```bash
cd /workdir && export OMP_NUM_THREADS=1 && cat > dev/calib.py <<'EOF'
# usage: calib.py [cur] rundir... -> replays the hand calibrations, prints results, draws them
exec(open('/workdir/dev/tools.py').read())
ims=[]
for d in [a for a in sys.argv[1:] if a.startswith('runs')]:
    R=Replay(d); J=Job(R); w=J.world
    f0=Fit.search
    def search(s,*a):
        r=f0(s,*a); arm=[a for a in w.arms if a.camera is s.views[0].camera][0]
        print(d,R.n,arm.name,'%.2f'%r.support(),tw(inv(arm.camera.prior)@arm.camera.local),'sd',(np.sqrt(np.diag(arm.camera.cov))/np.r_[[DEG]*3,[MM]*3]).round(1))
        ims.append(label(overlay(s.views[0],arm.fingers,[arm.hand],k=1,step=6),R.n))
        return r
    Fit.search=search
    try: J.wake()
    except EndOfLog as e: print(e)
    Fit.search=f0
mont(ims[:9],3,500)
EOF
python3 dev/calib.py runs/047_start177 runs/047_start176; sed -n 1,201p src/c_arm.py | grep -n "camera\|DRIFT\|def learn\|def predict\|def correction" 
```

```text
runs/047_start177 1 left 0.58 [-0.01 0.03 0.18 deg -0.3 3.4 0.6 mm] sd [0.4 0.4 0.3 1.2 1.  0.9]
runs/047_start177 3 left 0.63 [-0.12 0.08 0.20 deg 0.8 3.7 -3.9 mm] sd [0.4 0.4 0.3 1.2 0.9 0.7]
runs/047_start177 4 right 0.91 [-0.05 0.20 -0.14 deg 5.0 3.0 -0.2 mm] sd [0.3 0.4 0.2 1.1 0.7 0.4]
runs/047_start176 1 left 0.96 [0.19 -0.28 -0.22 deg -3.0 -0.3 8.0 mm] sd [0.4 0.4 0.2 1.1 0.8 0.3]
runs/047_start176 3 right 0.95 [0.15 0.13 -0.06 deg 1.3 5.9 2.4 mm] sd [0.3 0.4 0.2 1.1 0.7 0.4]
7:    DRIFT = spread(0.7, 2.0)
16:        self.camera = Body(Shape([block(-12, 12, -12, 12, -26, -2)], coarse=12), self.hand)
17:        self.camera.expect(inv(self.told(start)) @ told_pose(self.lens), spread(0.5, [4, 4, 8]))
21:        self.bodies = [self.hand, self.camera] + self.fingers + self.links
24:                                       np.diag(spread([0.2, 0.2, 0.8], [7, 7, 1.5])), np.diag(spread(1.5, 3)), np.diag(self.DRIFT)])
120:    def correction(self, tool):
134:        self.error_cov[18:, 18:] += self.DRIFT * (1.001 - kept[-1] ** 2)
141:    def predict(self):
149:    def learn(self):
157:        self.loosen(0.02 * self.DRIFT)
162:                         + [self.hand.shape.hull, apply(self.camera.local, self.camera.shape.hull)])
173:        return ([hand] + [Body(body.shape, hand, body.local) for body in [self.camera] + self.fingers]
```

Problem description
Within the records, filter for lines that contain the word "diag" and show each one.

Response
        print(d,R.n,arm.name,'%.2f'%r.support(),tw(inv(arm.camera.prior)@arm.camera.local),'sd',(np.sqrt(np.diag(arm.camera.cov))/np.r_[[DEG]*3,[MM]*3]).round(1))
24:                                       np.diag(spread([0.2, 0.2, 0.8], [7, 7, 1.5])), np.diag(spread(1.5, 3)), np.diag(self.DRIFT)])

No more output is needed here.